For Less Lonely Children, Get Them Playing

If we want to raise a generation of happy, healthy children, we can’t keep denying them the chance to make their own fun.

Lukas via Pexels.com
Children at play. Lukas via Pexels.com

The Surgeon General is right: Loneliness is a massive problem. It’s not just sad, it’s unhealthy. So, let’s look at the quickest, easiest way to solve it, at least among children.

Get them playing. Really playing — organizing games, working through arguments, sometimes yelling, sometimes laughing — without an adult fast-forwarding through all of that.

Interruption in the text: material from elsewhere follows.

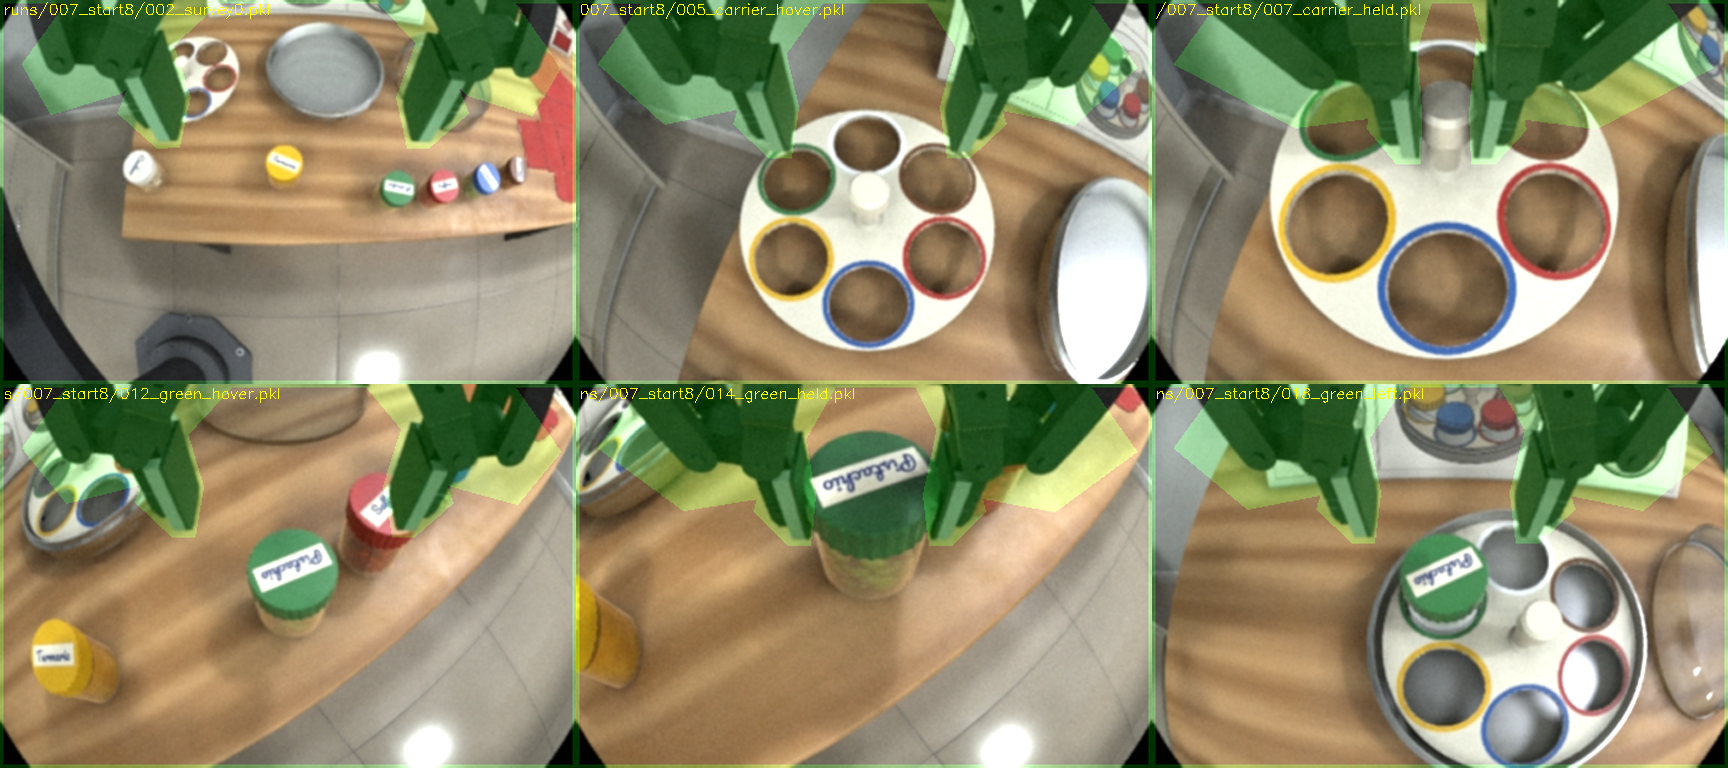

Playing is the most organic way to make a friend. As my Let Grow co-founder and a Boston College Psychology Professor, Peter Gray, points out: Almost by definition, when you’re a child: a friend is someone you play with.

Yet since play has been pretty much replaced by adult-run activities — and homework — we need to literally create a play sanctuary — a time and place where children of all ages are guaranteed a chance to JUST PLAY.

Otherwise, it won’t happen. It’s like the way housing developments encroach on the local woods: Pretty soon, there’s no woods left. The housing developments have money behind them. The trees are just trees.

Similarly, most child programs have someone running them, so they represent someone’s salary and perhaps even a business. That someone, or business, naturally must market their program. So, they do. “This will make your kid smart! Or talented! Or scholarship-eligible!”

The problem is simply that free play is too free for its own survival. 

What can be done? Just as we have “wildlife preserves,” where those in power guarantee that something ancient and precious will not be destroyed, we also need to guarantee children a “child-life preserve.” That is, a time and place when children, no less than gazelles and hippos, can cavort as — dare we say it? — nature intended.

Because when children play on their own, they’re developing all the skills — compromise, communication, collaboration, creativity — that they need to become successful humans. Less-likely-to-be-lonely humans.

And the byproduct of all that playing is … fun. Fun arises from playing.

Yet fun isn’t what play is really about, developmentally. The pursuit of fun is just what gets children going. It’s because play is fun that children are willing to do all the hard stuff of regulating themselves, planning, rule-making, and frustration-tolerating to get to the point where the fun finally happens.

Fun is the spoonful of sugar. The “medicine” going down is all the lessons in socialization. It’s all the self-control and resourcefulness it takes to make something fun happen … unless an adult is organizing it FOR the children.

At which point, it’s just the sugar.

What children need, then, is a place where they can pursue fun and make it happen without adults stepping in. When adults take charge, they skip over the hard, annoying stuff — the squabbling and compromising that the children would otherwise have to do. That means the children don’t get as much of a chance to practice the skills of getting along.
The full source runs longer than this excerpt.